Altius Education, which is facing a Justice Department investigation into the now-shuttered Ivy Bridge College that it helped to run at Tiffin University, this week sold its name and most of its assets to Datamark, a well-known enrollment-marketing company.
Assets related to Ivy Bridge were not part of the deal. “We’re buying the trade name, we’re not buying the company,” said Oakleigh Thorne, Datamark’s chairman of the board, in an interview on Thursday. “Ivy Bridge is the old Altius’s problem.”
The sale, for an undisclosed price, does include Helix, an online-learning system powered by rich analytic tools that Altius created for traditional and competency-based teaching. The sale also gives Datamark ownership of technology, intellectual property, and services that Altius has created in student retention and student coaching.
Datamark said it had offered employment to 42 of Altius’s employees, and all have accepted. Not included in that hiring was Paul Freedman, the founder of Altius. But Mr. Freedman will assume a seat on the Datamark Board of Directors. He declined to comment, citing the terms of the sale.
For Datamark and Mr. Thorne, who was formerly chief executive of a another learning-management company, eCollege, the purchase of Helix marks a strong vote of confidence in competency-based education. He said he and others there believe it has “a huge future role” in higher education.
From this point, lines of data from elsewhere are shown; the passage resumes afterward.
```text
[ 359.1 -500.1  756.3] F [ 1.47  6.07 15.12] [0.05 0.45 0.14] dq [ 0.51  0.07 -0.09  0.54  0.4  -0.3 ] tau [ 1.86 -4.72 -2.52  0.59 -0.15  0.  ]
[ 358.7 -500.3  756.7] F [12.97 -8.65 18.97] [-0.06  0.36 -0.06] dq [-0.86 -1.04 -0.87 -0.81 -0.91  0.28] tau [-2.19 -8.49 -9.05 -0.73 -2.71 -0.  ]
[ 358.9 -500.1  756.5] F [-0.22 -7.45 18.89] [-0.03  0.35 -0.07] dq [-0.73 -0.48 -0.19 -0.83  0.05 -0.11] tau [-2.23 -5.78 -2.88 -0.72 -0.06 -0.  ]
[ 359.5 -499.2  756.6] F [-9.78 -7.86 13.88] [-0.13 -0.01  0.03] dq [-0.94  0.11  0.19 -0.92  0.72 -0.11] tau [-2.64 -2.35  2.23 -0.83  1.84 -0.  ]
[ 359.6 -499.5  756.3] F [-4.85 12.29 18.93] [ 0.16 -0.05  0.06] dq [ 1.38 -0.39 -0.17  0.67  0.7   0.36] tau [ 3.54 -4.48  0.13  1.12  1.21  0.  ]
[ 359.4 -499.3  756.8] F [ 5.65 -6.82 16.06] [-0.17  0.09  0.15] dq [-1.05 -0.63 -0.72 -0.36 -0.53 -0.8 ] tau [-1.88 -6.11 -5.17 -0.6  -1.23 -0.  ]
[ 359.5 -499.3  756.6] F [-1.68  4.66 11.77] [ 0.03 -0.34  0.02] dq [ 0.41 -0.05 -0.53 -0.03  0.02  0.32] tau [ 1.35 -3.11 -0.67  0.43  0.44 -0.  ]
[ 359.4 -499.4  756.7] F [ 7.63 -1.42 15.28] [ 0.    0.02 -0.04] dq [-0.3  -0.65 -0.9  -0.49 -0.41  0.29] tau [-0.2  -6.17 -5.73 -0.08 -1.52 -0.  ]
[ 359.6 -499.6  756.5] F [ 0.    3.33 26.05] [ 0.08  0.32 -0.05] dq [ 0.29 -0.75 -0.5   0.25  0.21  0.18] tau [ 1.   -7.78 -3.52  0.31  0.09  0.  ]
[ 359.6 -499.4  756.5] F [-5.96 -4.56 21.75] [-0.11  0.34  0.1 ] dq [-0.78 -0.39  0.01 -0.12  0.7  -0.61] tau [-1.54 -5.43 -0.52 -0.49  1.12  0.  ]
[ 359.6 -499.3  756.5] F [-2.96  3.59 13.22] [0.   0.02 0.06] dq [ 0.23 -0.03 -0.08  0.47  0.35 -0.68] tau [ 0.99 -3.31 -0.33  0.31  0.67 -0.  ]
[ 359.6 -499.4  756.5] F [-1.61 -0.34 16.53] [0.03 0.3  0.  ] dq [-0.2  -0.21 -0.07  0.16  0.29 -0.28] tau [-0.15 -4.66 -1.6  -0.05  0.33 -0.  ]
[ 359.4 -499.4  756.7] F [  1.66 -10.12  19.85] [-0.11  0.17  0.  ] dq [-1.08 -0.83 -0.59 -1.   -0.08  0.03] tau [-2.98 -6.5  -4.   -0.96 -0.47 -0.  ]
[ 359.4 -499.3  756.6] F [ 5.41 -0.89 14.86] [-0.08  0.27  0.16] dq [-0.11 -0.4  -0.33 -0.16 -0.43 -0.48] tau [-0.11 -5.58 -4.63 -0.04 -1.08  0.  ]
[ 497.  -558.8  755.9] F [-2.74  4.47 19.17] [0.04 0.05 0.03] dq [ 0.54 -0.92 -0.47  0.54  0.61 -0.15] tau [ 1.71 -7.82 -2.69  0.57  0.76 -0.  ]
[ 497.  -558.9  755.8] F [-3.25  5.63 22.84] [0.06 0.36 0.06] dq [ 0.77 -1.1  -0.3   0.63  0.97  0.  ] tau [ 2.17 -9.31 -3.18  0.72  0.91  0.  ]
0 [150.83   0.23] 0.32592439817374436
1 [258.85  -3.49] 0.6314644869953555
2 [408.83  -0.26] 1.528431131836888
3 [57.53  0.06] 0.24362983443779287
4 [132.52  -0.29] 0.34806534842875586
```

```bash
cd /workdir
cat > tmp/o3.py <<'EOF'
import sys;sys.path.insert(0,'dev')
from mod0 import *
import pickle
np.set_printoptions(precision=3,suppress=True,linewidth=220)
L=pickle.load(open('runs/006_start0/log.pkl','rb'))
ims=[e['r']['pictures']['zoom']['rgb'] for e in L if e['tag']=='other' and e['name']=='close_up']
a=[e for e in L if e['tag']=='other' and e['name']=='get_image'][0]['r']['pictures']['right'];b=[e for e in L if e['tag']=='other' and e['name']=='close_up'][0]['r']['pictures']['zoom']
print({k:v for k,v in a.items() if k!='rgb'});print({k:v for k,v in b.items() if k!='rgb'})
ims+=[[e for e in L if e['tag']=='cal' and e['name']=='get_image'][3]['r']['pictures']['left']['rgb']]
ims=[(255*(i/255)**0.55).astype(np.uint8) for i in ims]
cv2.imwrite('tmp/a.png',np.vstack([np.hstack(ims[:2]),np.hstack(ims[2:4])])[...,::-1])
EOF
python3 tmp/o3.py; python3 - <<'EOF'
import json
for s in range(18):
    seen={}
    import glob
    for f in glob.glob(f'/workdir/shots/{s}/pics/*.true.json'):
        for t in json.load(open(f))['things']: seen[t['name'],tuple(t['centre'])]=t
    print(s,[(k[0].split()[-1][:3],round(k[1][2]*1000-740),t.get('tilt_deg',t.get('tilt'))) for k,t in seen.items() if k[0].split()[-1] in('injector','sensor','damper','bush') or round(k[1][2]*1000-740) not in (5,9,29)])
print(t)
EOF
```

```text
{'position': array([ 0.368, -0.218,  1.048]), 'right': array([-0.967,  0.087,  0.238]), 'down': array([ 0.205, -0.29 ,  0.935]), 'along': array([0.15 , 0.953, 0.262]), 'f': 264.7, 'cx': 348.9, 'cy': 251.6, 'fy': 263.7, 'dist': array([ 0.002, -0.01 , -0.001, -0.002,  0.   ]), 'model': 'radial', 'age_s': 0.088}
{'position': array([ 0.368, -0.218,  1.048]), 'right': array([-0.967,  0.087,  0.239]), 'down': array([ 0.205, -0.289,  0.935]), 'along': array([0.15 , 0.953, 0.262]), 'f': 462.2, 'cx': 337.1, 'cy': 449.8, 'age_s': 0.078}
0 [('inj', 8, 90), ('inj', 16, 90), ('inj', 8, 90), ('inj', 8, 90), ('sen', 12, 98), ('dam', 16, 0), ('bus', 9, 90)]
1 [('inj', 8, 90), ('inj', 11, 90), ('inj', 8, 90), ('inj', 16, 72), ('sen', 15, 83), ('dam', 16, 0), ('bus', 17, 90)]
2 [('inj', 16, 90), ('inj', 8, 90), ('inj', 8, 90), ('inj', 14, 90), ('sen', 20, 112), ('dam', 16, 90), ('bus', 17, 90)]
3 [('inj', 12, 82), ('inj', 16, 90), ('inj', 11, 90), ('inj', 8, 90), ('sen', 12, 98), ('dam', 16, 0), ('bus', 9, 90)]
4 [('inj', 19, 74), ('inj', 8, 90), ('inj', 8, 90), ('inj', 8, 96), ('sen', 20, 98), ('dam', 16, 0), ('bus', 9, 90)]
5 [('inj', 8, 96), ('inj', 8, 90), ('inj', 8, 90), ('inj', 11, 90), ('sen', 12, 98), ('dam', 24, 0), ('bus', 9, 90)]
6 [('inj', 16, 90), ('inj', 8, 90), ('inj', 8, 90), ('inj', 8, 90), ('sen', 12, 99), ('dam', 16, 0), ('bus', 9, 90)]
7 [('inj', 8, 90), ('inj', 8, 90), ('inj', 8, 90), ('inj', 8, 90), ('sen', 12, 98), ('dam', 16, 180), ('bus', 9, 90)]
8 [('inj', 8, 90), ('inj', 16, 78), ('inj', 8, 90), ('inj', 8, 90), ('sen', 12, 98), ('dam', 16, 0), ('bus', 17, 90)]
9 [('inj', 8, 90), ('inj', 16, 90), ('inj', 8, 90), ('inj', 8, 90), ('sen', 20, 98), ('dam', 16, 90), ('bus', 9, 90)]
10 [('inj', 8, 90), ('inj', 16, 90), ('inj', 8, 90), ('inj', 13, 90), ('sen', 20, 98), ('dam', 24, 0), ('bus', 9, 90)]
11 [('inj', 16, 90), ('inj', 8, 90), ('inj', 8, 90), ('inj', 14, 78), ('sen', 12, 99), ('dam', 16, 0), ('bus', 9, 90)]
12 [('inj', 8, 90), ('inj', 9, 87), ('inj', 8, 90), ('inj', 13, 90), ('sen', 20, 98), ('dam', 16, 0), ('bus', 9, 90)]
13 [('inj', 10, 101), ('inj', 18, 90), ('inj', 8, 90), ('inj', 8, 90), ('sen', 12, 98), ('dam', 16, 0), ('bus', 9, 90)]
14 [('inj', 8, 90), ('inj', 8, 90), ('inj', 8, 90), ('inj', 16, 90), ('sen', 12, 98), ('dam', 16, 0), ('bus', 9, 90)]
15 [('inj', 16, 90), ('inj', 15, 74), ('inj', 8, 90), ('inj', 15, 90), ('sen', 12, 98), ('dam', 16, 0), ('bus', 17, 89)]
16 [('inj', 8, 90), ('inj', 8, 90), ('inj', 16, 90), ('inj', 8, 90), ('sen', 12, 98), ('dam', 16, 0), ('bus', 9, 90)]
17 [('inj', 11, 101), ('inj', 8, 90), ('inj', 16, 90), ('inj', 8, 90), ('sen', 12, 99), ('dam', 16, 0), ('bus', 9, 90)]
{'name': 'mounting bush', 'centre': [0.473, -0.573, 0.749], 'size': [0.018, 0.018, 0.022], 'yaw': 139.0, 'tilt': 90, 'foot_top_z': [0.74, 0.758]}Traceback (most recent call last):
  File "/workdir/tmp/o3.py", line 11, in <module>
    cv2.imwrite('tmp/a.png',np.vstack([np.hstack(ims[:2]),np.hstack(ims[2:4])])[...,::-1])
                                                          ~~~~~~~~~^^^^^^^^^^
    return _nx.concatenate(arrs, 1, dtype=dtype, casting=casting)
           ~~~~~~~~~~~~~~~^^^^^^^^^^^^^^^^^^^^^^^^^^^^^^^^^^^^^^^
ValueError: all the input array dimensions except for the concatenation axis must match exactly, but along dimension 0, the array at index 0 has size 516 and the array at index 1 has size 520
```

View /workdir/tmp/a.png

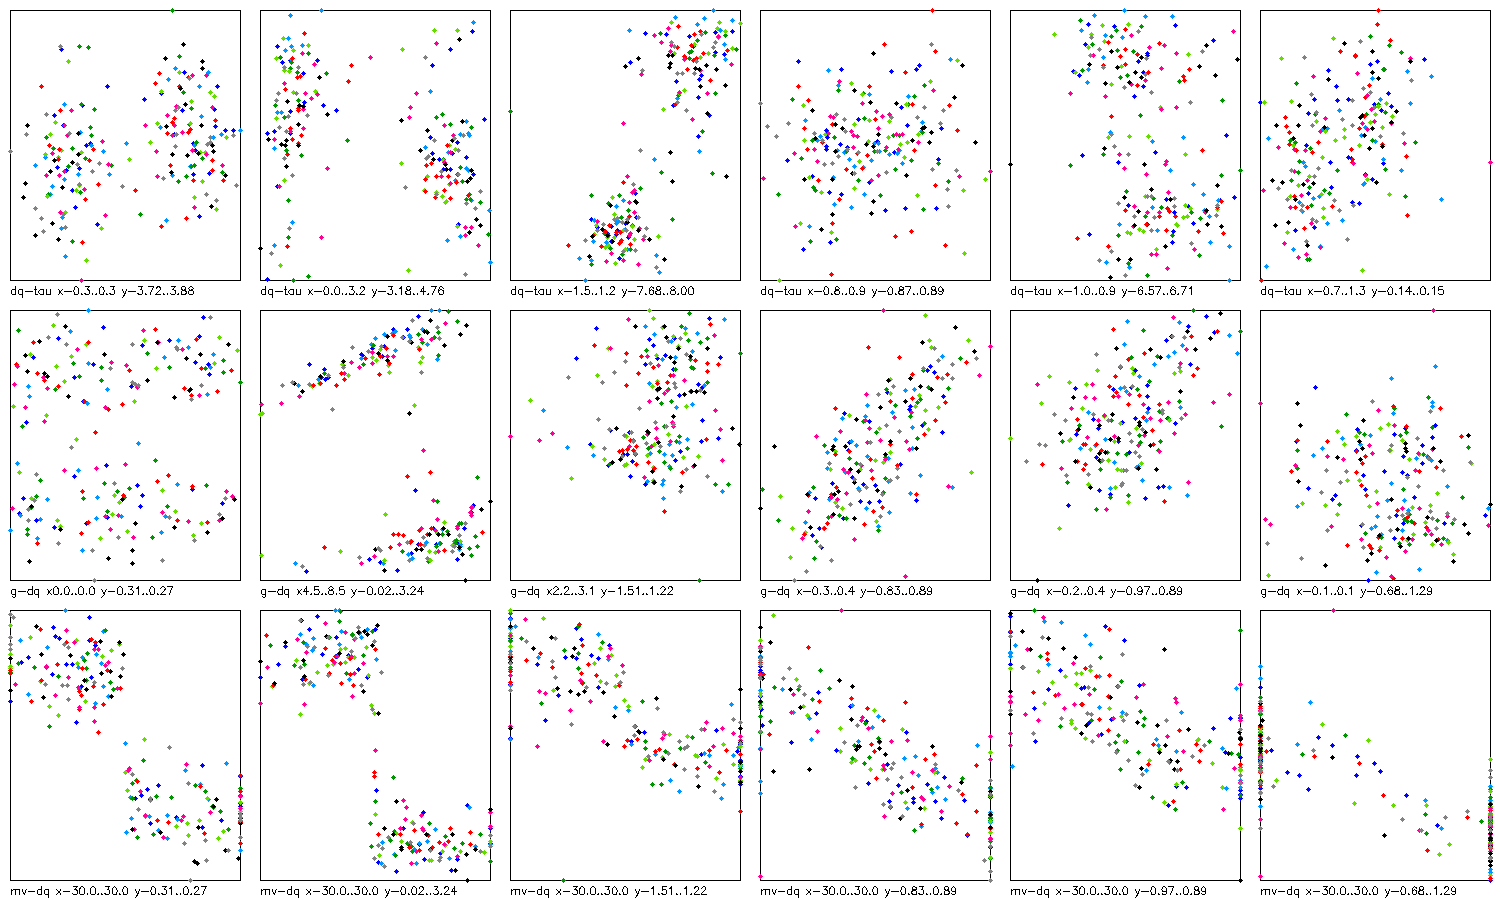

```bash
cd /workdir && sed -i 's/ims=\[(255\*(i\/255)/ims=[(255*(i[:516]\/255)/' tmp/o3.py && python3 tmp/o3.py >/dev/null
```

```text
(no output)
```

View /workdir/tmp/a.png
The deal came together quickly. Discussions began this past summer soon after news began to spread about the federal investigation and a crackdown on Ivy Bridge by Tiffin’s accreditor.
Mr. Thorne led an investment group that financed Datamark’s purchase of Altius’s assets and that provided an additional $11-million infusion into Datamark to help support and expand the campus partnerships that Altius had begun to forge. Mr. Thorne said he had been attracted both by Helix, which he calls “a totally cutting-edge platform,” and by the student-assistance services and systems that Altius had created, “which solves huge problems for a lot of schools today.”